So they describe these metrics of your Facebook connections that they reached while trying to find an algorithm to detect your romantic relationship. They took a large sample of users that have declared their significant other and tried to find an automated way of predicting that from the other information Facebook had. The first idea was to use connectivity, one often used idea in sociology that the more common friends you have with someone, the closer you are, but it didn't quite work. One clear counterexample would be coworkers connected on social media. Instead, they realized that such functional connections often cluster, so you would have the cluster of coworkers, your family, your club friends, the people who share your hobby, etc.
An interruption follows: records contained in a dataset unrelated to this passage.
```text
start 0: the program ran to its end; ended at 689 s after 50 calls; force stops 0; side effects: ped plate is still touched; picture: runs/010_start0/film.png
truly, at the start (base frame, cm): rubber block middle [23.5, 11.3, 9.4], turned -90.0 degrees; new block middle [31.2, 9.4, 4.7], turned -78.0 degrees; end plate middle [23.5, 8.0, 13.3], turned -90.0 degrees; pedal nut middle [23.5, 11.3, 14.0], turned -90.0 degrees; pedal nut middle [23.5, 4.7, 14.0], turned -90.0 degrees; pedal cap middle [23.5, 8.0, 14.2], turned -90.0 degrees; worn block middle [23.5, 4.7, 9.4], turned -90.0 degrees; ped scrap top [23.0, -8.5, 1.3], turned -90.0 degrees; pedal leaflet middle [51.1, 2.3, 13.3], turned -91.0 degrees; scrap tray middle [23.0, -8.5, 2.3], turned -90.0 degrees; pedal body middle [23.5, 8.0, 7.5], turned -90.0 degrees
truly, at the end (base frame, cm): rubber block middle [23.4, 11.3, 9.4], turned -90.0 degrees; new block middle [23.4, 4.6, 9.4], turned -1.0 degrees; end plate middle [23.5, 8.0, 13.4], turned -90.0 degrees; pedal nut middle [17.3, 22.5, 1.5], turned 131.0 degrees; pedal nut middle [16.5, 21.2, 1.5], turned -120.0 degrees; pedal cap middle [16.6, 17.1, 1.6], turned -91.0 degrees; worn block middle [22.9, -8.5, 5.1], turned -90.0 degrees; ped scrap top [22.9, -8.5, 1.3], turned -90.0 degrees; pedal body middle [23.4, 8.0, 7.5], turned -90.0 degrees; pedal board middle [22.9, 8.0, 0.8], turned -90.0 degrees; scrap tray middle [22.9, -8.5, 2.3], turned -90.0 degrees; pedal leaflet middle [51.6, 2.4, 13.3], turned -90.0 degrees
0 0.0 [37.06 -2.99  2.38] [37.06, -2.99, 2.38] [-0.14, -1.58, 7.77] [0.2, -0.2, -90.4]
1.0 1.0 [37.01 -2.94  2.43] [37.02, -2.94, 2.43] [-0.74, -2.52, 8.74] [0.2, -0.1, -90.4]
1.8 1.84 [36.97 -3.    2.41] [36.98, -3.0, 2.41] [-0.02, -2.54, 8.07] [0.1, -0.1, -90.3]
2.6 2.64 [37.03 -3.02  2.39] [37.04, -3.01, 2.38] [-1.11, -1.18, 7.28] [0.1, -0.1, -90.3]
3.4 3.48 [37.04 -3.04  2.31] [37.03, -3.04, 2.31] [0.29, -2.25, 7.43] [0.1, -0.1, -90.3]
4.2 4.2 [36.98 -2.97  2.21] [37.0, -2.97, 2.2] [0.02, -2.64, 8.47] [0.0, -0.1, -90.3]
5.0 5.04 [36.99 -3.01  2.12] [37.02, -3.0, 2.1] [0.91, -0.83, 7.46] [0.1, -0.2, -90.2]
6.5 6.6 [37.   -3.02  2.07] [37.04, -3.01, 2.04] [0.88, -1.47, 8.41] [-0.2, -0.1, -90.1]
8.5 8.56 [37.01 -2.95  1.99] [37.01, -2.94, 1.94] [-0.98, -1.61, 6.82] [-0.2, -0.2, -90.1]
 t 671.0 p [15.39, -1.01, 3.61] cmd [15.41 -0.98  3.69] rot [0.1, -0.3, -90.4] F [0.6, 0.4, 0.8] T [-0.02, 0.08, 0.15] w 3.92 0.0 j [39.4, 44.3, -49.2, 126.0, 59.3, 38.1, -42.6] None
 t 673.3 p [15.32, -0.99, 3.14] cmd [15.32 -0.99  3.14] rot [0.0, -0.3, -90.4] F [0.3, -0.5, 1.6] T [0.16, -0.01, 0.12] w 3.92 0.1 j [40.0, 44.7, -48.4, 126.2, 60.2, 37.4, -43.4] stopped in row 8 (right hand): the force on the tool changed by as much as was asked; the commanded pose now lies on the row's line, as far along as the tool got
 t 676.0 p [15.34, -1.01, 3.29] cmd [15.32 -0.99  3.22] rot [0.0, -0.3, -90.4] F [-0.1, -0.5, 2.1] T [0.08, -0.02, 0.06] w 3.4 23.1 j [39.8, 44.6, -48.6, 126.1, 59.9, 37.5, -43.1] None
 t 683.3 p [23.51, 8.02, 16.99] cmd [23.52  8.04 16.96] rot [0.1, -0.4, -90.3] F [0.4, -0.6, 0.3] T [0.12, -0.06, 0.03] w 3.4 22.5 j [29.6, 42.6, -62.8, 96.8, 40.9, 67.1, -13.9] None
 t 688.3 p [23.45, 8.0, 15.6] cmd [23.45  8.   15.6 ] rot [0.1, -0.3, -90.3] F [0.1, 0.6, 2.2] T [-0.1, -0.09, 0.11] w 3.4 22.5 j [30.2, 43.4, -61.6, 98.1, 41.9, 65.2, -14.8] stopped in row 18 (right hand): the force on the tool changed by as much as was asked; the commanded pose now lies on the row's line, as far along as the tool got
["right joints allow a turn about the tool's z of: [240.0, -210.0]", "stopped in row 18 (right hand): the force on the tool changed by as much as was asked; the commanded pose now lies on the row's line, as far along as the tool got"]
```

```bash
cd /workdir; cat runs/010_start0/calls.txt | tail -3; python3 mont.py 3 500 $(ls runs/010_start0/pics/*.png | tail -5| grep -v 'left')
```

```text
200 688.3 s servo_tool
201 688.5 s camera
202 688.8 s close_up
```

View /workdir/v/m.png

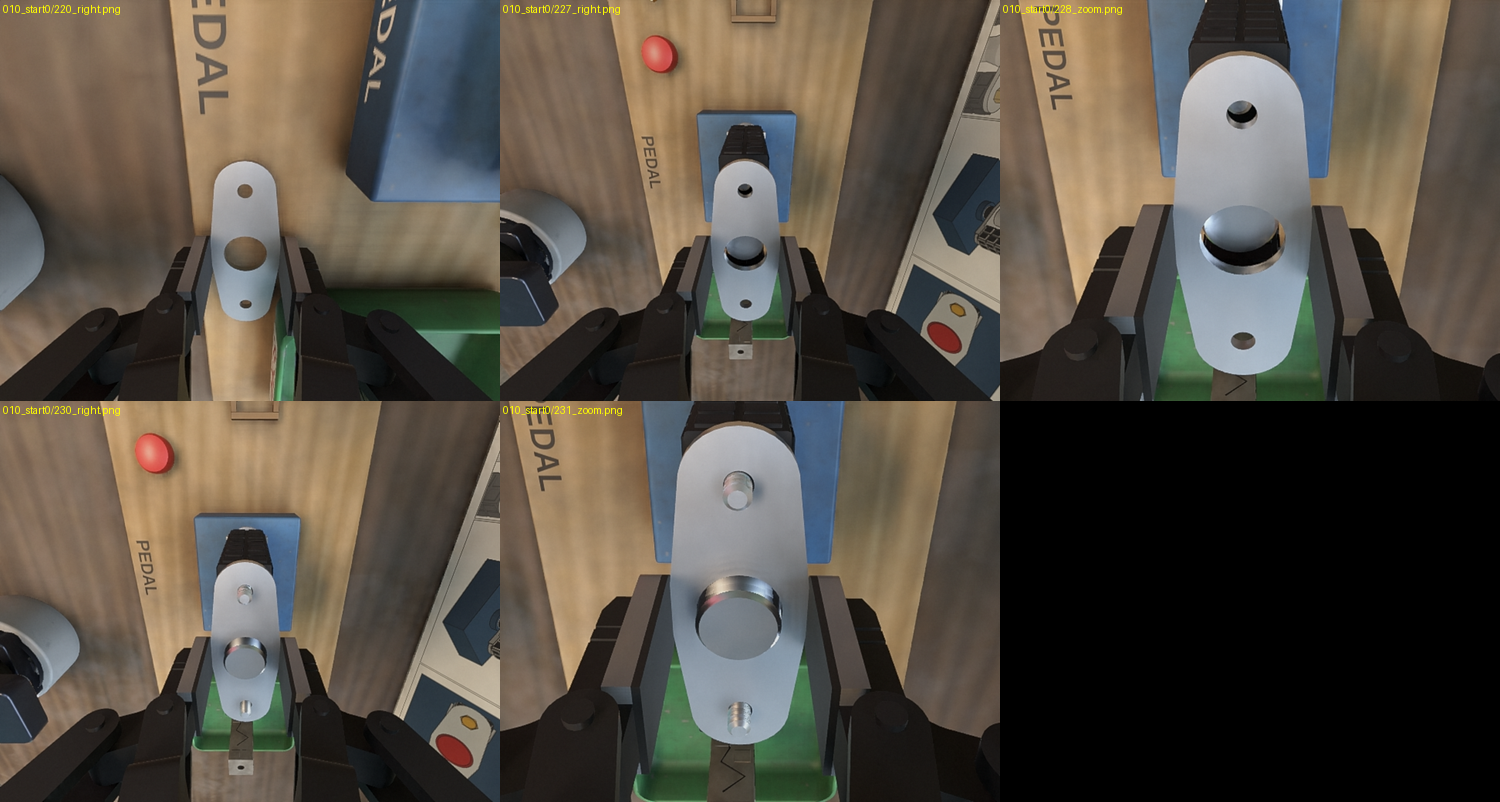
The romantic partner would be connected with many of these friends, but across clusters, in other words you would have many common friends that are not really connected with each other. By using this metric they called dispersion, they would guess with more than 50% accuracy from the first try who your partner is from the list of hundreds of your friends.
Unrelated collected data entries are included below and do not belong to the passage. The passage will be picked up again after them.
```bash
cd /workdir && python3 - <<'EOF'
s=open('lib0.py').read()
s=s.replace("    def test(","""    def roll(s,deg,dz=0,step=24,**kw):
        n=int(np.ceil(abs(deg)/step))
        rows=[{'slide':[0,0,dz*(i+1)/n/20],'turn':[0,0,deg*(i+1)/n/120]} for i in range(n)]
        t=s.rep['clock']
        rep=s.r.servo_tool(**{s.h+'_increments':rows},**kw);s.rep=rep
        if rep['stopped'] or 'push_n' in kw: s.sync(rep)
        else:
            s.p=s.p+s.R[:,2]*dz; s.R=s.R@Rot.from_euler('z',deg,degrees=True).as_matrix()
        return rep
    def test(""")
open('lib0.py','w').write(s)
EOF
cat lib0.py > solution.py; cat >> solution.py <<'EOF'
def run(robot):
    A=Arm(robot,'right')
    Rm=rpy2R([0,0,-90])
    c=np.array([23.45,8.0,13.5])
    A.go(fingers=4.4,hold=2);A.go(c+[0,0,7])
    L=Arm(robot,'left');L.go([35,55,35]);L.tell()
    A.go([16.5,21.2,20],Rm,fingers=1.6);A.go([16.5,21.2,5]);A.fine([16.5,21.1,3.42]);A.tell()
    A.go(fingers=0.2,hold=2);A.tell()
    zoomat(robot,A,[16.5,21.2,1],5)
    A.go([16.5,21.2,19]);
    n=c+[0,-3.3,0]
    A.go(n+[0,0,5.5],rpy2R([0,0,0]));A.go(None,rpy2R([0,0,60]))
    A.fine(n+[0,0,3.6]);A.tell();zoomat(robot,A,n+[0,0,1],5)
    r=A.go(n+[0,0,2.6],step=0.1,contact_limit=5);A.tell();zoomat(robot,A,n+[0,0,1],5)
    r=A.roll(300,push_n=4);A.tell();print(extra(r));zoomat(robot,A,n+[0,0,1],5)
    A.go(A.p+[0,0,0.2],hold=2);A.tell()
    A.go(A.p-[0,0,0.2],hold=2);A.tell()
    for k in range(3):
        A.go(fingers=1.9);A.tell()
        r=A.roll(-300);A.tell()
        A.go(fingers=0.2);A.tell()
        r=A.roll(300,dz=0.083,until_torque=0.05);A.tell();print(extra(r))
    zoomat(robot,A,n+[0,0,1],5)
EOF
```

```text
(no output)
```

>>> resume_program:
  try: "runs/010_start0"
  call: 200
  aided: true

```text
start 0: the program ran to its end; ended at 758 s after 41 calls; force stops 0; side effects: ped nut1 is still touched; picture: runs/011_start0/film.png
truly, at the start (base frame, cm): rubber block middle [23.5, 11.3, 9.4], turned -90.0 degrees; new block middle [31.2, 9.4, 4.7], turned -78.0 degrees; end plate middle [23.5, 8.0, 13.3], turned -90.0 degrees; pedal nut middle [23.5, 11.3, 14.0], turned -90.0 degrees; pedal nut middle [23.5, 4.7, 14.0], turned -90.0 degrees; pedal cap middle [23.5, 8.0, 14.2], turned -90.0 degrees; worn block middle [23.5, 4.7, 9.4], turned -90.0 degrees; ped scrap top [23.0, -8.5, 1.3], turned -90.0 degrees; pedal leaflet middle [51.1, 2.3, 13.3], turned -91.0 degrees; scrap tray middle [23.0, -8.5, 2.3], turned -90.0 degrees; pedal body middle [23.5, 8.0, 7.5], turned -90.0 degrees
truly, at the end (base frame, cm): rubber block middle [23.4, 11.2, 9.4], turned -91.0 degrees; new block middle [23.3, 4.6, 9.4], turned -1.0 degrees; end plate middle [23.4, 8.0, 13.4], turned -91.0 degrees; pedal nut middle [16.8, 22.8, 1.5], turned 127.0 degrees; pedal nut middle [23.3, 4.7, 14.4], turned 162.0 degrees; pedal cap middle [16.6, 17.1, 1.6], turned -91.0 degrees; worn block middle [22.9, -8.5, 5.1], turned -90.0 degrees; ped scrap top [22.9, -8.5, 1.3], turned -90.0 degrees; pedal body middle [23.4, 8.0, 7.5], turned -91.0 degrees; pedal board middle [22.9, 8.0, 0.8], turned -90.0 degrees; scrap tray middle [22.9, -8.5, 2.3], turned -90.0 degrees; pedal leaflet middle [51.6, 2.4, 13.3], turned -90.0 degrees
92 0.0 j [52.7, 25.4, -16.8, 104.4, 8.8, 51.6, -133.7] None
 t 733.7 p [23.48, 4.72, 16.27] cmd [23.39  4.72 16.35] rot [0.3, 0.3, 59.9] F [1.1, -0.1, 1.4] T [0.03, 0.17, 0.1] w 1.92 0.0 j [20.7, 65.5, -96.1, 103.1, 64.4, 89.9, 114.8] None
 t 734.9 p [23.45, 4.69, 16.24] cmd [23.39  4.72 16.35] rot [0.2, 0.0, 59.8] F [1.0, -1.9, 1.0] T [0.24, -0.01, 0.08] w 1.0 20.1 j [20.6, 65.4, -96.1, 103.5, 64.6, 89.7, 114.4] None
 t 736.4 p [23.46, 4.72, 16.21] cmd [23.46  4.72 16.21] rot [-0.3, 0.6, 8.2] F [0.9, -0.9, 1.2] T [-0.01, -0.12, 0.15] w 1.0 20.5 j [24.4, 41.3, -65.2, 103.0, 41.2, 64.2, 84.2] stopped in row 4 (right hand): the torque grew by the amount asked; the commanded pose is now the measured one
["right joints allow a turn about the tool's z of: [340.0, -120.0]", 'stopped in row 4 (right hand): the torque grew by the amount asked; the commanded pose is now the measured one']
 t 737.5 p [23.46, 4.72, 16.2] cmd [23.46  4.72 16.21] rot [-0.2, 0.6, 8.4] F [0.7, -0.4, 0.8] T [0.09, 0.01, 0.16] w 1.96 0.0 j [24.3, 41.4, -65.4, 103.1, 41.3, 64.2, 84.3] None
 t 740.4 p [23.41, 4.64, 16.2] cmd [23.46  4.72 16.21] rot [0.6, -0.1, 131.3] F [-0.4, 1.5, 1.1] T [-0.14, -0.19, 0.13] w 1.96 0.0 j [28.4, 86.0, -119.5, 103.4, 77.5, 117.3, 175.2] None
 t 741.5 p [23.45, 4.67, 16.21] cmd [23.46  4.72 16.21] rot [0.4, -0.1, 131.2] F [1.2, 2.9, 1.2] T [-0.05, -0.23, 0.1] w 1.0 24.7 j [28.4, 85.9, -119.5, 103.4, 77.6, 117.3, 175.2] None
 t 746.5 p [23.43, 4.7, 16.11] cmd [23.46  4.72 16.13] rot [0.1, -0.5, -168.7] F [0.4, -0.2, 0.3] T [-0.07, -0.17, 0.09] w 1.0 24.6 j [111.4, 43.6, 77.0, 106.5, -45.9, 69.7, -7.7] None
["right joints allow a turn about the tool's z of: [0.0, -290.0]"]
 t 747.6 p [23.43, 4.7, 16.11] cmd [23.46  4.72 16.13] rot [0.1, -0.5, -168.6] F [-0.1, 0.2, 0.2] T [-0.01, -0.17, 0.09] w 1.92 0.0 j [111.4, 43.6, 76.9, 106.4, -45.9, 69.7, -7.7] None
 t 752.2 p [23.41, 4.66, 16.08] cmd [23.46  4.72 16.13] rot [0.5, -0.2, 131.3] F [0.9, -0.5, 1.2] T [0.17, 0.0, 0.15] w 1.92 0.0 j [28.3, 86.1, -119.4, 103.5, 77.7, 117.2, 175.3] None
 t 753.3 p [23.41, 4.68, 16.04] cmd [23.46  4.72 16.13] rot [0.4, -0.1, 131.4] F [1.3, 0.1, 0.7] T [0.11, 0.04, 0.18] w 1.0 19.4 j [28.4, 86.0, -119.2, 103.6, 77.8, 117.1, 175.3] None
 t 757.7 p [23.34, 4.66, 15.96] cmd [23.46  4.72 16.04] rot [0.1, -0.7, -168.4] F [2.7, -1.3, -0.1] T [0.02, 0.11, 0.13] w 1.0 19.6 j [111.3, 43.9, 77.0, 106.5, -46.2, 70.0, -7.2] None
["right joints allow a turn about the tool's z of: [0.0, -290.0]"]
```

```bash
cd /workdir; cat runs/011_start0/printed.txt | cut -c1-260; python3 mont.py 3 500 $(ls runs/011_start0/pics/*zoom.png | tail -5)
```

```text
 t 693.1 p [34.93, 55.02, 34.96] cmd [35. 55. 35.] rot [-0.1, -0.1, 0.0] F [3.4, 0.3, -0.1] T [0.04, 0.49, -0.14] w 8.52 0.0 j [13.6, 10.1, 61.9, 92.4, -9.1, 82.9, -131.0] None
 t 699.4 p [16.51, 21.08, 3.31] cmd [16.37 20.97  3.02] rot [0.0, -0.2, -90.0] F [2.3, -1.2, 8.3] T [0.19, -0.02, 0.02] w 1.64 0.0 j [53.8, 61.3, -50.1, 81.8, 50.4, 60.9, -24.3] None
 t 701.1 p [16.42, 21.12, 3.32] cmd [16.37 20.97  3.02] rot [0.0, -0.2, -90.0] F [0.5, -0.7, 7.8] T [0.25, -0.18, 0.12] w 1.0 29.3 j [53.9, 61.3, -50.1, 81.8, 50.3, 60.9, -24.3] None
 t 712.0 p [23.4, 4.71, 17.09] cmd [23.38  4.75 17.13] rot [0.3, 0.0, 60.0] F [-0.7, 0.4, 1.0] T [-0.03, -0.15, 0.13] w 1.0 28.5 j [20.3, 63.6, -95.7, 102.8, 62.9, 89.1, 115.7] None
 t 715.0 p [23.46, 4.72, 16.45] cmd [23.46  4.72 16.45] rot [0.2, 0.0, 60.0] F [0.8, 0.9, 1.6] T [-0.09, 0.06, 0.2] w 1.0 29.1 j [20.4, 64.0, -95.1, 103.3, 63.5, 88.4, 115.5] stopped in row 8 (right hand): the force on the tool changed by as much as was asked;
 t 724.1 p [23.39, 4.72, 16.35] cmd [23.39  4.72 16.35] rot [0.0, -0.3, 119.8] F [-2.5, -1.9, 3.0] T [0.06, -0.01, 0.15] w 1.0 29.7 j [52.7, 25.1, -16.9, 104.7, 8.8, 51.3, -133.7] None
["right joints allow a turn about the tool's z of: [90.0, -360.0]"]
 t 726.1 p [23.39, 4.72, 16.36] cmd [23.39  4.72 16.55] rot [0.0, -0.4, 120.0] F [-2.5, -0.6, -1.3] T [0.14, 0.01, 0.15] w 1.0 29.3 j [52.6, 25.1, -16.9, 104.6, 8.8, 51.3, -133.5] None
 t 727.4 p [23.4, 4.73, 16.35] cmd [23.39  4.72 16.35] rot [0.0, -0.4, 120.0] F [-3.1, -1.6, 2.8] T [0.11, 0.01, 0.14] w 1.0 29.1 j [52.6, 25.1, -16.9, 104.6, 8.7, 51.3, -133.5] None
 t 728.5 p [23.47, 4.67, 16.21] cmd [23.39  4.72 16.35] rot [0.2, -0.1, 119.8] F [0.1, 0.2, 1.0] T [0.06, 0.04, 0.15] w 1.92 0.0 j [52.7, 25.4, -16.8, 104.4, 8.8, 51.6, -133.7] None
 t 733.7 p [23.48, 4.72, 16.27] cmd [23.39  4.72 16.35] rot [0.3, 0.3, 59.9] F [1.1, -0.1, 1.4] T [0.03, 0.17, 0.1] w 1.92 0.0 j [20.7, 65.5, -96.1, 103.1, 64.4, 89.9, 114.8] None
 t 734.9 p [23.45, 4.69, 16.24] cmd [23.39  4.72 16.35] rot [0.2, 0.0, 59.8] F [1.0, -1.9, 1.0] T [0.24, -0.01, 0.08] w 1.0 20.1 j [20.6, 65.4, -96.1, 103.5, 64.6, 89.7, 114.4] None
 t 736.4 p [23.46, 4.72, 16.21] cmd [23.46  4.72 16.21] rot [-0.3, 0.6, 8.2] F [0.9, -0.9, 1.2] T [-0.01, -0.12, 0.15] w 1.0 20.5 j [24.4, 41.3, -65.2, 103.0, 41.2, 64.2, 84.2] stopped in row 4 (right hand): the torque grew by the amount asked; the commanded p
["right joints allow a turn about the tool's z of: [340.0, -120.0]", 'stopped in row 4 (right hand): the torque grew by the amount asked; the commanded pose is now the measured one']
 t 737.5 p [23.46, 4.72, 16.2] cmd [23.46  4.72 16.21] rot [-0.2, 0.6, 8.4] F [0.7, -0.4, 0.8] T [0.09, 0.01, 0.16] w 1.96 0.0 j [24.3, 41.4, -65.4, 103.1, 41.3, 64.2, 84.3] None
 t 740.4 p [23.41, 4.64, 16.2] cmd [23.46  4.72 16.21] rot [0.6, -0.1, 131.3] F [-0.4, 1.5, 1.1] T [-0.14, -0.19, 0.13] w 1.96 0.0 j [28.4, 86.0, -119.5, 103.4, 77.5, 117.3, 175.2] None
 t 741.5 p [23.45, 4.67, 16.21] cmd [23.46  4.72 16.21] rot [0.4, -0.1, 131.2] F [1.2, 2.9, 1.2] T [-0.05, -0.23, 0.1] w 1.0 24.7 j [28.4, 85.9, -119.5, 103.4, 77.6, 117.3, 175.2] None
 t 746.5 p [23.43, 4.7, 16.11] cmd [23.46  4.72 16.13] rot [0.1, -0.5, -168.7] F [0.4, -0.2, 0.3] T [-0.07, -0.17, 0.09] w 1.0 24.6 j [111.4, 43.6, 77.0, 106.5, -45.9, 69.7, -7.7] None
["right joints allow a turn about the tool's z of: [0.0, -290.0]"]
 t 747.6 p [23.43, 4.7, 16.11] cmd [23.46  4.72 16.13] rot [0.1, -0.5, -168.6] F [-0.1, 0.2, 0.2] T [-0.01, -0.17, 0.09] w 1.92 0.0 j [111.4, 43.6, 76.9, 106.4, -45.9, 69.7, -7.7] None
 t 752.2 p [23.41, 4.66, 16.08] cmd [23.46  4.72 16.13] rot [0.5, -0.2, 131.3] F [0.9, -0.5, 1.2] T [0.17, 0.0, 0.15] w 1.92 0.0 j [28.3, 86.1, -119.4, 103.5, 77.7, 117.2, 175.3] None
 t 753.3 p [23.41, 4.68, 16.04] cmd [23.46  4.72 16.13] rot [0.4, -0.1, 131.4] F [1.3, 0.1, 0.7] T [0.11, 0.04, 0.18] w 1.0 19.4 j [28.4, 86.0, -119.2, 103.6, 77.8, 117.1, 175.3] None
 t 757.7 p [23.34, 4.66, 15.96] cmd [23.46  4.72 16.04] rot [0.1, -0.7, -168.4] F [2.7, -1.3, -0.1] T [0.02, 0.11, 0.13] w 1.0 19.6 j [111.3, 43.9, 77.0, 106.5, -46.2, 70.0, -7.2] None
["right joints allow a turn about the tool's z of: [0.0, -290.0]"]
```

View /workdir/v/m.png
And here is my idea: why not reverse engineer it? Imagine you have someone you want to hook up with, but have no idea how to proceed. Maybe asking them on a date is not an option or maybe, like any engineer out there, you want to maximize the chances your experiment would work. Why not find the smallest subset of friends of that person that have the largest value of dispersion? So here is what this "hook me up" algorithm would do:
  1. Collect the list of friends of your target
  2. Find a sample that are well connected to the target, but less connected with each other
  3. Approach each of them and befriend them

The result would be that you would become the "natural" choice for a relationship, by going backwards and reversing the direction of causality. Automatic stalking, courtesy of your friendly neighborhood software developer: Siderite! We live in an age in which information about us can be used or abused in innumerable ways and we become addicted and stuck to this way of relating. It's not a bad thing, but it has its drawbacks. It is good to know of them.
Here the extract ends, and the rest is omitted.